CU students join in DNC activities downtown
Student groups on campus were hard at work this week using the Democratic National Convention to boost group numbers and strengthen their organization.
The DNC was held in Denver Aug. 25 through Aug. 28.
“What we’re trying to do now is use the convention as a way to recruit new volunteers,” said fifth year senior political science major Jesse Jensen, 22.
Jensen, who is currently president of the College Democrats at CU, said despite some work at the DNC this week, his group’s main focus right now is in Boulder.
“Any time spent in Denver would be wasted when we could be on campus doing volunteer recruitment and registering new voters,” said Jensen, adding that events at the DNC “are pulling people who are already volunteers” to participate individually.
Jensen says members of the College Democrats have allied with the Obama campaign and were involved in an Obama rally at the UMC fountain on Tuesday. Jensen also encouraged students to buy tickets for the simulcast of presidential candidate Barack Obama’s speech Thursday night at the Boulder Theater.
Other student groups were hard at work planning demonstrations in downtown Denver.
“Students for Peace and Justice is one of the primary organizations planning demonstrations with the Alliance for Real Democracy,” sociology doctoral candidate Duke Wayne Austin of Students for Peace and Justice said.
Visit the ARD Web siteto view a schedule of events for the entire duration of the DNC.
Kristen Pieper, campus organizer for the Colorado Student Public Interest Research Group, explained that her group is non-partisan and will not participate in the DNC.
CoPIRG registered voters and threw a party to watch Obama’s speech Thursday night.
“We might as well get together in some sort of communal space to watch the speech,” Pieper said.
Another group that is tied in a very different way to the DNC is called 180 Degree Shift at the 11th hour, also known as 180-11. Senior history major Sean Daly, 25, is a member of 180-11 and has been helping manning the group’s booth at the UMC and in Denver for much of the week.
“It’s just an informational activity, officially,” Daly said of the booth, which was covered with flyers about the DNC.
Daly said he and other protestors went all across the city of Denver on Sunday with police hot on their trail. He also said that one march held on Monday ended violently. Daly was among marchers moving toward Civic Center Park in Denver when police ordered the crowd to disperse.
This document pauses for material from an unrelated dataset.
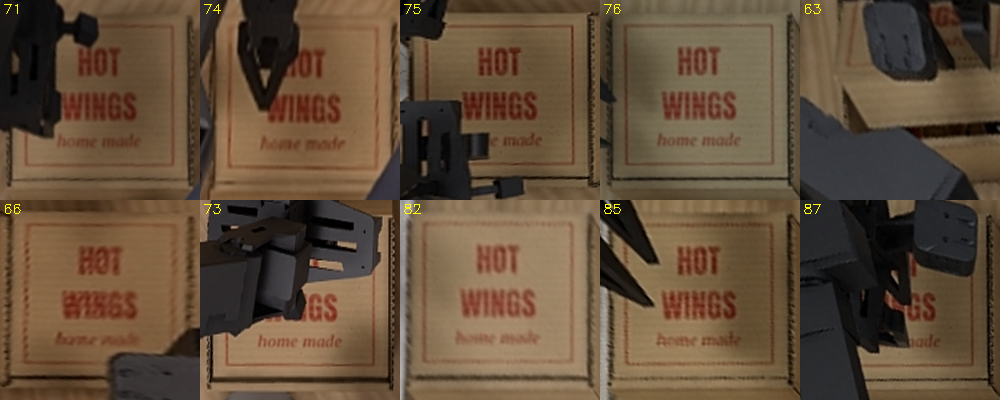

Daly followed police orders; others did not.
“They assembled in Civic Center Park, and the police lined up and sprayed pepper spray into the front lines,” Daly said, adding that the marchers were surrounded and many were arrested.
Another member of 180-11, senior international affairs major Everardo Bonilla-cardenas, 23, also mentioned the ugly side of the DNC.
“I was there [Monday] evening when all the people got arrested,” Bonilla-cardenas said.
The DNC concluded Thursday night with Obama’s acceptance of the Democratic Party’s presidential nomination.